Audrey challenges participants to understand what “powerless” actually means. It’s not just inability to stop once started—it’s the complete loss of choice about whether to start. She describes how alcoholics can clearly remember the pain and humiliation of their last drunk, yet find themselves pulling into a liquor store with no memory of making that decision. This isn’t willpower failure; it’s a diseased mind that cannot defend against the first drink.
The speakers stress that many people drink too much and need to quit, but that’s different from being a real alcoholic. The distinction matters because it determines the solution. Someone who drinks too much might be able to quit through consequences, therapy, or willpower. A real alcoholic requires spiritual help because human resources prove utterly insufficient.
Moving into Step 2, Julie addresses the two types of people who enter AA: those with religious backgrounds and those who reject spiritual concepts entirely. She explains that both groups typically suffer from the same problem—they think they know better than everyone else. Bill Wilson’s story illustrates this perfectly: even after seeing clear evidence of spiritual transformation in his friend, Bill still harbored intellectual resistance to the God concept.

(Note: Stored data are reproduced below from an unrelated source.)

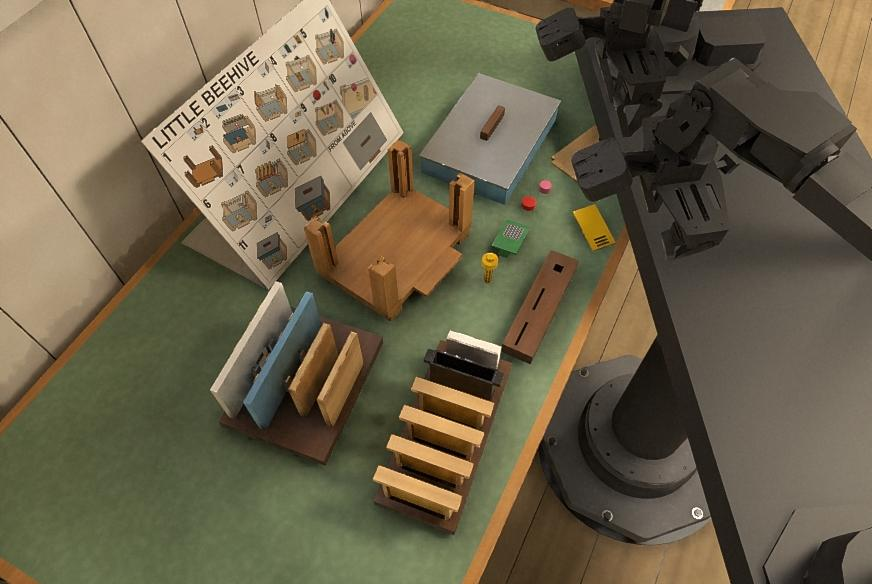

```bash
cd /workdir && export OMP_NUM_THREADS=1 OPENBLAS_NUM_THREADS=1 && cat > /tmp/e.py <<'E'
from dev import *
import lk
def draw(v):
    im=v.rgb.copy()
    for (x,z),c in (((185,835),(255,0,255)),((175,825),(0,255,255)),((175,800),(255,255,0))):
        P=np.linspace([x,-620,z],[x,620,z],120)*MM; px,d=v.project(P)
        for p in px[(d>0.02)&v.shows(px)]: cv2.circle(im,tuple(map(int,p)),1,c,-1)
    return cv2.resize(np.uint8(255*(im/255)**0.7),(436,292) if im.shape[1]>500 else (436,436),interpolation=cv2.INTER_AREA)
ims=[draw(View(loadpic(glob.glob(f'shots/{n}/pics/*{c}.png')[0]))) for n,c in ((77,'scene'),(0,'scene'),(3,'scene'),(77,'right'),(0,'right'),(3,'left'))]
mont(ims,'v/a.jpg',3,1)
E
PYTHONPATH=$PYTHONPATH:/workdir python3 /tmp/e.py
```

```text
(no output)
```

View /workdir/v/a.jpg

The key insight of Step 2 isn’t developing a complete understanding of God, but simply becoming willing to believe that some power greater than oneself might exist. Julie emphasizes that this power doesn’t need to be understood or defined—just acknowledged as a possibility. The step asks only: “Do I now believe, or am I even willing to believe, that there is a power greater than myself?”

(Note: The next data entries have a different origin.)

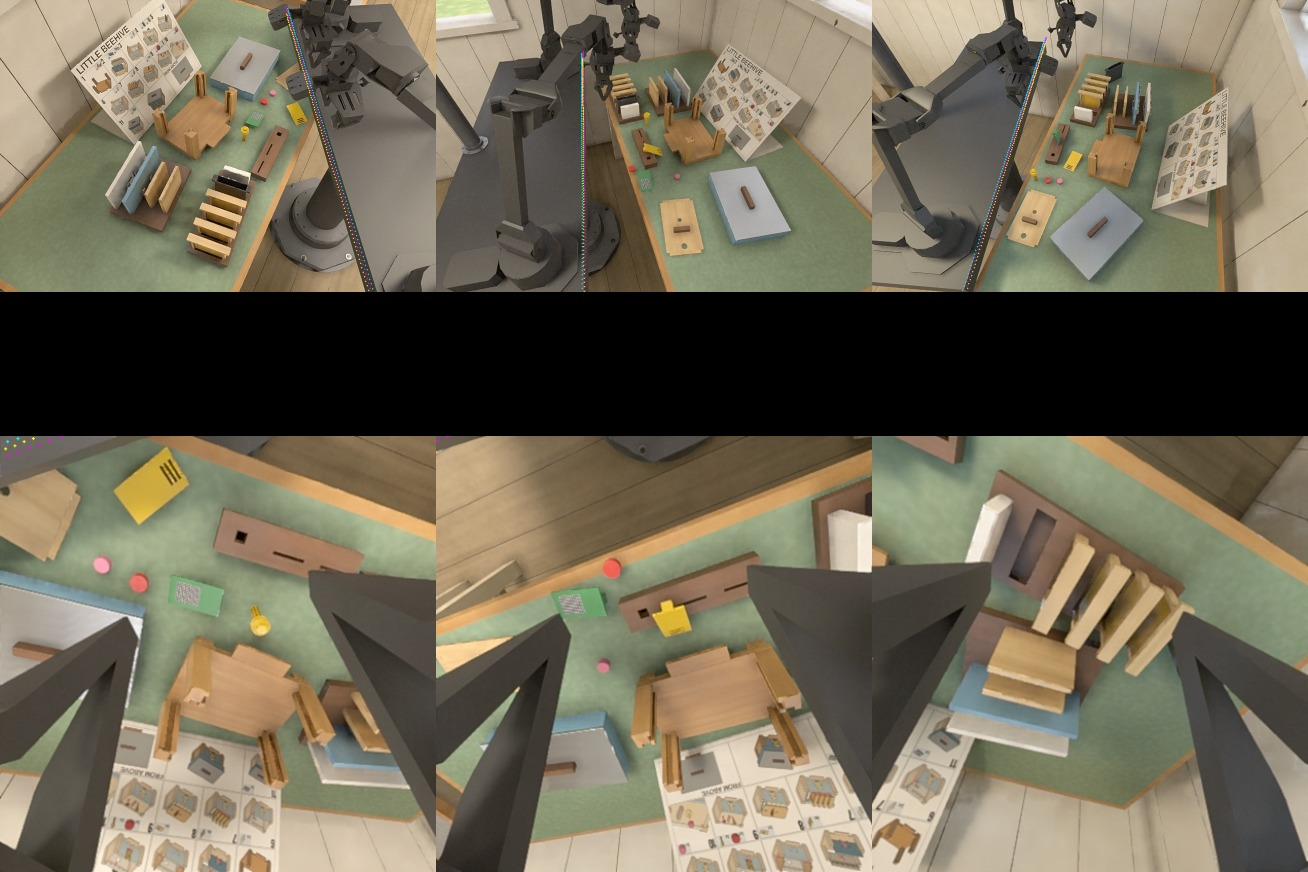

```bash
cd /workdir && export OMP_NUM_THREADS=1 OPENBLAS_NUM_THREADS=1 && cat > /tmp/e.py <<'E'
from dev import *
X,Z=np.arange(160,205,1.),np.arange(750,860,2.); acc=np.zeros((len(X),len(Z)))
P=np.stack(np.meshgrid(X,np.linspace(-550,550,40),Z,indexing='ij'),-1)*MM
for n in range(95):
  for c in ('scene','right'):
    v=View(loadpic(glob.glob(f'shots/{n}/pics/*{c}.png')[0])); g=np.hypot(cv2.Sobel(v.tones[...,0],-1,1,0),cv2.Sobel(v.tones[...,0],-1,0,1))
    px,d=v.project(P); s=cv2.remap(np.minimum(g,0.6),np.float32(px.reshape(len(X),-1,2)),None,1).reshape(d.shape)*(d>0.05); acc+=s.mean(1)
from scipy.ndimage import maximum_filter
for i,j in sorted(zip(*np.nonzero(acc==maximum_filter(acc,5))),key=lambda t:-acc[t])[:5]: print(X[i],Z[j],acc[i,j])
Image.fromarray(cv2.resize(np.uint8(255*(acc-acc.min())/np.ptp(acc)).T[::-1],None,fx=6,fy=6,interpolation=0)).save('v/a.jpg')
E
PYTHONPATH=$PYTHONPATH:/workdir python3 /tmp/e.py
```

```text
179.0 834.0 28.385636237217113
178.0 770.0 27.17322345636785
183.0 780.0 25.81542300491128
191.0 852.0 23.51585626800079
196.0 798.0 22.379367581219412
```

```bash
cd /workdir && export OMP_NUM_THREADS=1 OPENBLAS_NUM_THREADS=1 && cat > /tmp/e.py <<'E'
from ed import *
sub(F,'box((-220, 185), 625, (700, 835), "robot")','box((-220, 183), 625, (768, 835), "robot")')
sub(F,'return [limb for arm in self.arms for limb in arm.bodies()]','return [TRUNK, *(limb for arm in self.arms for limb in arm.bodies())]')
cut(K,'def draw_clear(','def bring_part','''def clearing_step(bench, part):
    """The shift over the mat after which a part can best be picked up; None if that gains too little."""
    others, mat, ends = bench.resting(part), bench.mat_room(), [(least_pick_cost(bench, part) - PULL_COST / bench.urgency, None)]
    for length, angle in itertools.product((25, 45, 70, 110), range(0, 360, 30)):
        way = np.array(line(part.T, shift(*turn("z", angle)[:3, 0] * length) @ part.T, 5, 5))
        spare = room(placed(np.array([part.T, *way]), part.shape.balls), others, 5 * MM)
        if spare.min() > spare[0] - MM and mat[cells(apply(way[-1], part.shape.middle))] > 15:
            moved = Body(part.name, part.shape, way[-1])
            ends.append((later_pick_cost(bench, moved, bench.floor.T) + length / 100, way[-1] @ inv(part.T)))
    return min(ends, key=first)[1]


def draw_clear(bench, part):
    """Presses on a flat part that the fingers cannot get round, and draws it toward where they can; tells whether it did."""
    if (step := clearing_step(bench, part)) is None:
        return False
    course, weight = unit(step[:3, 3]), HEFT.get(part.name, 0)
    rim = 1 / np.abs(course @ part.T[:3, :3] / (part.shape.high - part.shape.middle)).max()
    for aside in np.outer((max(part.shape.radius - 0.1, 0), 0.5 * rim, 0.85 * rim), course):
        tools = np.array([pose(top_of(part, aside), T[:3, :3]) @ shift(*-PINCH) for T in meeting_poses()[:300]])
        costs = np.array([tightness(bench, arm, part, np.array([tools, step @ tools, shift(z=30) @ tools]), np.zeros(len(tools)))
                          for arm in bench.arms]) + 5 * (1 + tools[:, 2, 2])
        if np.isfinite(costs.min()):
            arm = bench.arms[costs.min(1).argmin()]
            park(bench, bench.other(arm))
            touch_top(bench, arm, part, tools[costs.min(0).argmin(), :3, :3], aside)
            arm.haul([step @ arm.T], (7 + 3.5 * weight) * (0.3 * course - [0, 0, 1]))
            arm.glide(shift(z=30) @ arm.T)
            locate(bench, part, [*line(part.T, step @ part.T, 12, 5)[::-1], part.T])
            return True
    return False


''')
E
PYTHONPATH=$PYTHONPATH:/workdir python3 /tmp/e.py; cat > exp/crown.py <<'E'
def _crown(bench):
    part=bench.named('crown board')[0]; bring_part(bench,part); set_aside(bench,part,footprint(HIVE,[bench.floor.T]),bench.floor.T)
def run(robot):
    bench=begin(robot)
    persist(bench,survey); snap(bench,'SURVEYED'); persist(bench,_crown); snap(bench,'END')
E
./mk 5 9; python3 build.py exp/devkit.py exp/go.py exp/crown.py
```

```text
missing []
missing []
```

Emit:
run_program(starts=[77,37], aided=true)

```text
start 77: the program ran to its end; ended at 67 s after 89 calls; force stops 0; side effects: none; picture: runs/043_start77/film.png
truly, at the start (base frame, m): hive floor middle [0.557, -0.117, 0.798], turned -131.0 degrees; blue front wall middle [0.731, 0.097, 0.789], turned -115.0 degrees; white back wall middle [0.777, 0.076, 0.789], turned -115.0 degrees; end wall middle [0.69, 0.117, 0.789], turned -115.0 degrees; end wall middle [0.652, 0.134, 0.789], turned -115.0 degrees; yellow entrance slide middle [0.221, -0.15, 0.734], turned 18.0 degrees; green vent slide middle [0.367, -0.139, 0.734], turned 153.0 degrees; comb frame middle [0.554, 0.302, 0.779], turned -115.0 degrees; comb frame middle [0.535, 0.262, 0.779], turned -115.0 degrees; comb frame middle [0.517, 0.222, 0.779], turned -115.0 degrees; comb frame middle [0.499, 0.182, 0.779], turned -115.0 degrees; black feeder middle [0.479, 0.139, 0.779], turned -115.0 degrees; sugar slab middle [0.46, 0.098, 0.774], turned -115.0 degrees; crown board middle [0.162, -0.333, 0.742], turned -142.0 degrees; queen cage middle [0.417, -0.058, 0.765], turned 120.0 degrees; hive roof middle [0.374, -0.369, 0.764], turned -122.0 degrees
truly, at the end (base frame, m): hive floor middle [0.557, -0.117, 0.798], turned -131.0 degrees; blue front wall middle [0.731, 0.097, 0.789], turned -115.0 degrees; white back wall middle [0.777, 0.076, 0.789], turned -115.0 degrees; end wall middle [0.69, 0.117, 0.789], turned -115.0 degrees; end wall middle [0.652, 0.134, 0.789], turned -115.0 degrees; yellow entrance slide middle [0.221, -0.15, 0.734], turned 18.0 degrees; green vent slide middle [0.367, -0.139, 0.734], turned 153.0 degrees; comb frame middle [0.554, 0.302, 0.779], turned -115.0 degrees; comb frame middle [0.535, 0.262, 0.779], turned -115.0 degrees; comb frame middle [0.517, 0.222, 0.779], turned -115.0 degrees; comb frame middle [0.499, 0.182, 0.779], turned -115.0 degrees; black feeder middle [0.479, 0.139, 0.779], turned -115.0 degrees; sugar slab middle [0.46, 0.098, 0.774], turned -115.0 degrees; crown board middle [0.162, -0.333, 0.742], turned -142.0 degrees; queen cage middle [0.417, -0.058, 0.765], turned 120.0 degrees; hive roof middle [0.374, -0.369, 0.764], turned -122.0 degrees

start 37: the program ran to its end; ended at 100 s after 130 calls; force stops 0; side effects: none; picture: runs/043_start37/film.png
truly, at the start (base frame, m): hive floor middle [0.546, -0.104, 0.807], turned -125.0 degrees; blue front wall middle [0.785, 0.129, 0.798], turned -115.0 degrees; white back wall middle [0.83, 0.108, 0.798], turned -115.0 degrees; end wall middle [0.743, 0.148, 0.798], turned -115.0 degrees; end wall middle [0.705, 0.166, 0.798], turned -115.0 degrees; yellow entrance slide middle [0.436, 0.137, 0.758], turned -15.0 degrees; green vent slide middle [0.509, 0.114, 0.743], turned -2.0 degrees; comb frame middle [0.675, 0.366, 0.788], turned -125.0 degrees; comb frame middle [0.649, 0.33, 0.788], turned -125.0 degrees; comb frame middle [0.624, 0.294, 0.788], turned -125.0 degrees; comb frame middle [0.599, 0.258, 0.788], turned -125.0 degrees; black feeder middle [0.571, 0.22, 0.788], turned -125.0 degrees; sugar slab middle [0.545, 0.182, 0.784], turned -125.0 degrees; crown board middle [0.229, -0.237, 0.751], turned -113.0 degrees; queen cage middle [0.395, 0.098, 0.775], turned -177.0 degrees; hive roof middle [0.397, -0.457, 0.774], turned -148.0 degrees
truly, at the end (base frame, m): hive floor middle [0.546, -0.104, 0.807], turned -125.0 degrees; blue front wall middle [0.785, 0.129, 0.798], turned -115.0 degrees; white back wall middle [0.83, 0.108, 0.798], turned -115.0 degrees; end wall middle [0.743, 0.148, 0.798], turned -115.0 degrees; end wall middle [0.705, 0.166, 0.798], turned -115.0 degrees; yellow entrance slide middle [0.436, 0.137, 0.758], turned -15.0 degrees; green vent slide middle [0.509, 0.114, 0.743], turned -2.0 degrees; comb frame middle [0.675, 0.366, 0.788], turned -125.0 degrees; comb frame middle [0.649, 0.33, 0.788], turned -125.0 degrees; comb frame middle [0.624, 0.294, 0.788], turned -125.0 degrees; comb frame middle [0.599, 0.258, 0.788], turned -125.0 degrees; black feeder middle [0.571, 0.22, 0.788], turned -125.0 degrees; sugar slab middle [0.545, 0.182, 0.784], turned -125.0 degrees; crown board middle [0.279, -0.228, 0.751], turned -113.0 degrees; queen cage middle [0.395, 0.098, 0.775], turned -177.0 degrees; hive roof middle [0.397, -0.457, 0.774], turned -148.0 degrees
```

Step 3 requires conviction based on the previous steps. Before making the Third Step prayer, one must be utterly convinced that self-will doesn’t work and that spiritual help offers the only viable alternative. AA speaker meetings on surrender and Step 3 often emphasize this decision point, but Audrey and Julie stress that it must be backed by honest admission of personal defeat.
The speakers warn against moving people through steps too quickly. Julie shares an example of sending someone home to try controlled drinking when they weren’t convinced of their powerlessness. Two weeks later, the woman called back ready to work—having discovered through painful experience that she truly couldn’t control her drinking.
The bulk of their presentation focuses on Step 4 inventory work. They explain that resentments block spiritual connection and must be examined systematically. Using the four-column approach from the Big Book, they walk through how to identify resentments (column 1), causes (column 2), how self-esteem, security, ambitions, or relationships were threatened (column 3), and finally—most importantly—one’s own part (column 4).
The fourth column work represents a revolutionary shift from victim thinking to personal responsibility. Instead of focusing on what others did wrong, the inventory process reveals how self-centered fear drove the alcoholic’s reactions and decisions. This isn’t about blame or minimizing others’ harmful actions, but about finding the part of the conflict that can actually be changed—oneself.
Both speakers emphasize the crucial role of sponsorship in this process. AA Big Book study speaker talks and workshops like theirs demonstrate how thorough text knowledge enables sponsors to guide others through the steps effectively. They argue that recovery meetings focused on daily sharing rather than step work fail to produce lasting sobriety.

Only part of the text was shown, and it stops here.